There are two times with Summer that have put my body through the worst sort of exertion.

The first was the night I let her go.

The second was just minutes ago, when she walked out of that water like my own personal siren, set to kill me.

She was bared to me, radiant in the sun and unbelievably beautiful, and there wasn’t a damn thing I could do.

I could feel the suction from my pockets as they trapped my hands from being a piece of shit friend, acting on a possession I don’t have a right to and trying to touch her.

My best friend’s girl.

My best friend, who told me he told her about my involvement with her father, when I asked him to let me tell her.

She hasn’t asked me herself yet, and Floyd’s already asking about her. How soon she’s coming to see him. He’s getting better at balance but needs more practice with patience.

But Adam giving her the bomb that detonated on us back there half makes me want to shove Summer baring herself to me in his face, if it wouldn’t just put more problems onto her plate, and I’ve already been the bad guy in our story.

And she wasn’t baring herself for me. She had to get her clothes. I didn’t offer them up, giving her privacy, like I should have. I was suspended in a moment, unable to even help myself from wondering, wanting to see her, making that moment our privacy.

She loves Adam. She’s with him. And I have to be a friend to both, which means shutting my mouth on everything I have to shut my mouth on.

Two reasons for the tone I did have. Both involving Summer but not aimed at her.

Two reasons my hands are white on the wheel, both of us bobbling over bumps in the road.

Two reasons I might be the one who kills us.

If she notices the terrible job I’m doing driving, she doesn’t say so. The photo of my dad swings from the mirror, a terrible time to get his thumbs-up encouragement, saving he’s ready for us to meet him on the other side.

I’m not.

And just imagining Summer. . .

I hit the brakes, quick enough to slow the truck but still smooth enough to ease us into the stop without jarring us forward. Much.

“Need me to drive?” Summer asks as an offer, as I start the turn onto the next street, a new tone I don’t like that divides my attention from her to the road, like someone’s trying to unscrew my head from my neck.
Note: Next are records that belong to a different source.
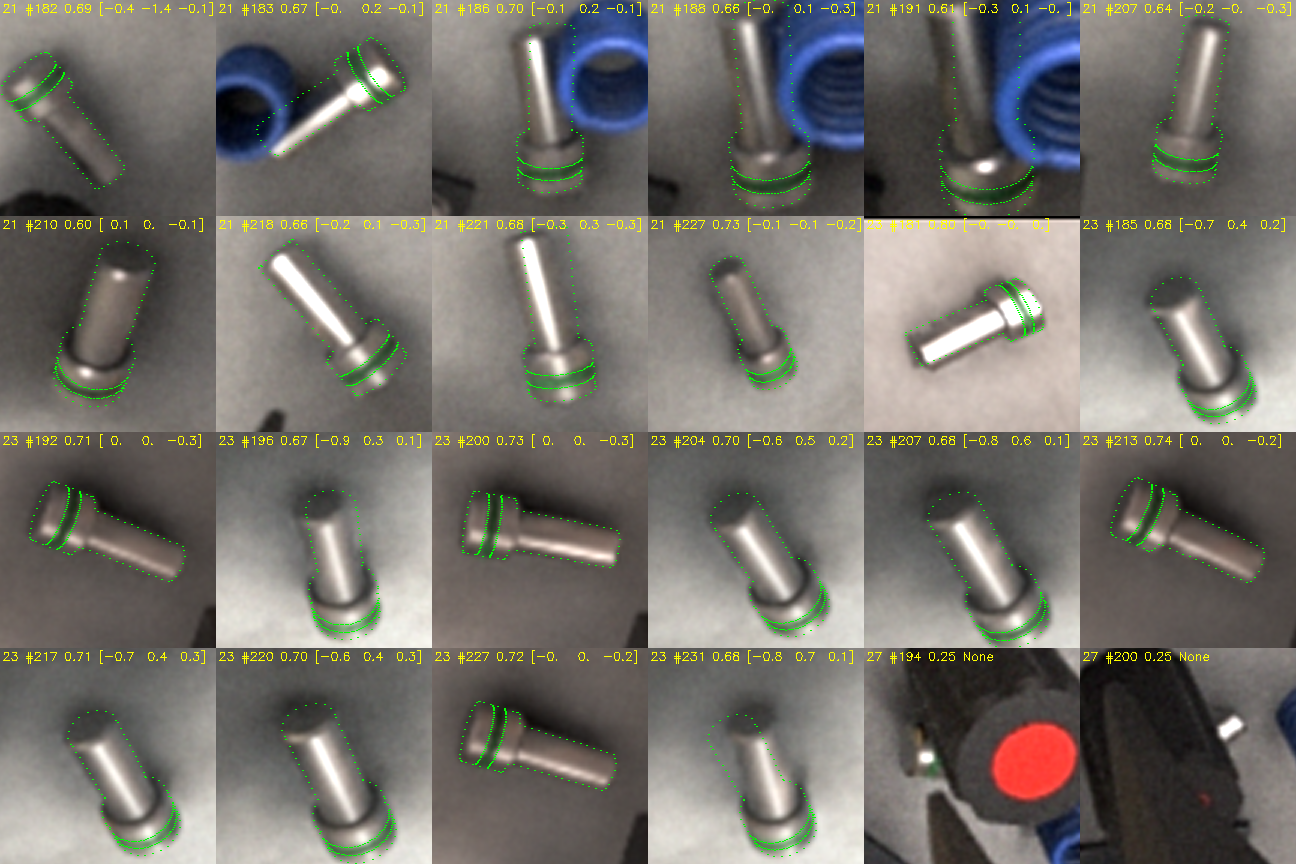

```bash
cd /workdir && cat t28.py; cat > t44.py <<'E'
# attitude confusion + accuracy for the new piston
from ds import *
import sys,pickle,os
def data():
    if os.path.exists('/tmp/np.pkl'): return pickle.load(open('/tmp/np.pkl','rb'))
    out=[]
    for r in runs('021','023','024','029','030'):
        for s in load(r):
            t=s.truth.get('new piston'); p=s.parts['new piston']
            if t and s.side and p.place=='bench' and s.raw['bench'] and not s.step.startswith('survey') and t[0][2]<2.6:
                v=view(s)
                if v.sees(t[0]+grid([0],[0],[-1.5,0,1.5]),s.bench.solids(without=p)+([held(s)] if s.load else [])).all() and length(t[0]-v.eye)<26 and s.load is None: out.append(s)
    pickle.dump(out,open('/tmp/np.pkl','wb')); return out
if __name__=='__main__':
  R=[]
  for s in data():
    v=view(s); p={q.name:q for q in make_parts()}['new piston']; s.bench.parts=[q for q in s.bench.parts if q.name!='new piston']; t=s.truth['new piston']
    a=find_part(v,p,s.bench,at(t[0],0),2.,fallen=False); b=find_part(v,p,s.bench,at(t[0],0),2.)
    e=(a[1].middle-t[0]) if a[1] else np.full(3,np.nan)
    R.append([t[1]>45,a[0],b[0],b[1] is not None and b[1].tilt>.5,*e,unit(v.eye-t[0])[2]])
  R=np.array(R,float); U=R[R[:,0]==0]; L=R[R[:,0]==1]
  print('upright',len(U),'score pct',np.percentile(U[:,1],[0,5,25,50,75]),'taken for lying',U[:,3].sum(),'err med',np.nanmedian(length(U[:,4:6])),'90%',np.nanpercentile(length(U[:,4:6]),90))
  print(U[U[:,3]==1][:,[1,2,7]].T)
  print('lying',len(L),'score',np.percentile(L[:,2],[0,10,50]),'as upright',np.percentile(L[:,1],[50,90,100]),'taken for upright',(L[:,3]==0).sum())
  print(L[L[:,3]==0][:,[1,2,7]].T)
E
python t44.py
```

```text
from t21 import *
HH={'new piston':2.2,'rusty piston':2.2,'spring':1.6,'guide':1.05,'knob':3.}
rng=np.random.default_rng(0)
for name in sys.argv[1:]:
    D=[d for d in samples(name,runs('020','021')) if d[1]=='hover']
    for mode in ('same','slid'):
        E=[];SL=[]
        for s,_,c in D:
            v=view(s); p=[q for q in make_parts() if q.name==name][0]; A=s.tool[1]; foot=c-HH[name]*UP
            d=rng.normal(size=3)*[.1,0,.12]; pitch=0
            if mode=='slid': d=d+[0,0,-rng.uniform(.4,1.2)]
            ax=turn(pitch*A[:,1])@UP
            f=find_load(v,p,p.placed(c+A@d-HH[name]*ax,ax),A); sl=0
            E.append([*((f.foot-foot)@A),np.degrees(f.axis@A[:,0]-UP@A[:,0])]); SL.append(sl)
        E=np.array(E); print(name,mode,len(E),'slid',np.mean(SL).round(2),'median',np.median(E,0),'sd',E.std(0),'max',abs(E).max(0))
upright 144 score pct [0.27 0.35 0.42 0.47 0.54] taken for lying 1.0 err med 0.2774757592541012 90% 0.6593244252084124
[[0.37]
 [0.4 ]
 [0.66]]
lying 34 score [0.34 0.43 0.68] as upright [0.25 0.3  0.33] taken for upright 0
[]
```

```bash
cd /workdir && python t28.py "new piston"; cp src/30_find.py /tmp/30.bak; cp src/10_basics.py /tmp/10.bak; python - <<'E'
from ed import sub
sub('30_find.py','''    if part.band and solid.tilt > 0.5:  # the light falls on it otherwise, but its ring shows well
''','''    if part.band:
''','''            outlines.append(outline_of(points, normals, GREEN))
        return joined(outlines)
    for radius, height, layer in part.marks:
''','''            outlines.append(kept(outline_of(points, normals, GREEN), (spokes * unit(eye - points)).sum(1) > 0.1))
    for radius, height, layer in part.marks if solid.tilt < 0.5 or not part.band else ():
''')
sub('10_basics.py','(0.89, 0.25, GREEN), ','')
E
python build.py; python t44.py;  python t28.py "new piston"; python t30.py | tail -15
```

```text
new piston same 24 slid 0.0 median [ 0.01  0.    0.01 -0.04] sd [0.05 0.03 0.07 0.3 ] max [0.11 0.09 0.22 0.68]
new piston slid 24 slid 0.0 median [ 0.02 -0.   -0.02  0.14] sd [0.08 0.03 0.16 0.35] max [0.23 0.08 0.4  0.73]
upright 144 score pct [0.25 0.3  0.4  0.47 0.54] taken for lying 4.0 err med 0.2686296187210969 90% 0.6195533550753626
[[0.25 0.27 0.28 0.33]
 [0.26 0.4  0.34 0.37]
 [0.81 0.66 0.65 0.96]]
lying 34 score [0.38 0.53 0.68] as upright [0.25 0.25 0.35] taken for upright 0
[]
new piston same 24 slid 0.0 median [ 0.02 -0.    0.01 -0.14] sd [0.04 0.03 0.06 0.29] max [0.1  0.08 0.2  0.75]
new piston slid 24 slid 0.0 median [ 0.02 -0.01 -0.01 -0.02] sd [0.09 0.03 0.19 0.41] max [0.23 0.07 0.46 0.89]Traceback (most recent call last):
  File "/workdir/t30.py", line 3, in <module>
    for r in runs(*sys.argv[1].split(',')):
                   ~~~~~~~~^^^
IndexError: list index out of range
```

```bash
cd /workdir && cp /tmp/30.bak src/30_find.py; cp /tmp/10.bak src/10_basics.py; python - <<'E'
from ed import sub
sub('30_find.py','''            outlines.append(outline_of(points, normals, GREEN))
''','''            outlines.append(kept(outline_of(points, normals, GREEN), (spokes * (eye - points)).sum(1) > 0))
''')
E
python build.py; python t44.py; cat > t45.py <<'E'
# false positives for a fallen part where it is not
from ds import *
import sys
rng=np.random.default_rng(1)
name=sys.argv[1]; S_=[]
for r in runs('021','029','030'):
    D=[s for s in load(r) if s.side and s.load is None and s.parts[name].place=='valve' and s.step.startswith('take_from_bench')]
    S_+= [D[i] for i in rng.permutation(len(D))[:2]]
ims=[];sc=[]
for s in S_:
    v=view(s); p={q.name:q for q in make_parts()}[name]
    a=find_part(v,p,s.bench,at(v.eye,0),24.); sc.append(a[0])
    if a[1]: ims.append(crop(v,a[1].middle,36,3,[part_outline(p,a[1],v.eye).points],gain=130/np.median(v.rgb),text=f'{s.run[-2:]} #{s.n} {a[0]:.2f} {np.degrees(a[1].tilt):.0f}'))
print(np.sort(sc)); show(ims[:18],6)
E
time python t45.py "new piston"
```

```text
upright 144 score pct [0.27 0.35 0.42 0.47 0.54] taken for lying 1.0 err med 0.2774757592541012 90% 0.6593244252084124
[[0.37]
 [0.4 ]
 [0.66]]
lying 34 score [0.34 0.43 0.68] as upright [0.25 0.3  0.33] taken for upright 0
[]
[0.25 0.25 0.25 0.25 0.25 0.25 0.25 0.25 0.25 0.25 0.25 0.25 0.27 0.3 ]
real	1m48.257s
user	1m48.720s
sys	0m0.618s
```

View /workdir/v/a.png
It’s indifference, with just a tinge of worry, like she’s not ready for the other side, either, but she also wouldn’t try to escape the truck if I was speeding for a cliff.

I’m careful with almost everything. I’m careful behind every wheel, but she’s about to make me more careless with the depth her sadness shreds me.

I blow out a breath through another surge of my white-knuckled grip, but keep a secure handle on the wheel, my foot a light touch on the gas. “I’m good,” I manage to say, a little too late. We’re almost to my mom’s, and Summer’s now looking back out her window.

Adam once fixed what I broke. She had him . Now those pieces he fixed are broken again.

He’s broken.

My mom’s broken.

I’m—

Fuck.

I’ve always tried to keep everything together, just like my dad. Now everyone has been falling apart and I don’t know what I’m supposed to do to stop it.

Summer runs her fingers over the photo of my dad once I’m parked in Mom’s driveway, my hands released to my lap and my key ring around my finger.

“I miss him,” she says low, her eyes shining with tears, and my hands do one last clench, my keys making an impression in my palm.

“Summer,” I say, a clog in my throat around her name, and I clear it, wanting the prod I’m about to give her, as I’ve given her over the phone, to be as clear as what I heard her saying without telling me the actual words back there on the road. “If you ever need to talk—”

“About what?” She blinks the tears from her eyes as they meet mine, dried up and pointed. Every curve of her face is already memorized, but I reacquaint myself with her this close, as she shreds me once more. “The guy who’s continuously breaking my heart to the guy who already broke it? He’s your best friend who became my boyfriend because I couldn’t have you.” My swallow sticks to my throat at the questioning in her voice. But she’s having mercy, not asking me. I don’t know what I’ll tell her when she does. “We can’t talk about that,” she finishes, and I hear, we can’t talk .

She stares out the windshield, and I know what she’s studying and what she’s aiming for before she even climbs from my passenger seat.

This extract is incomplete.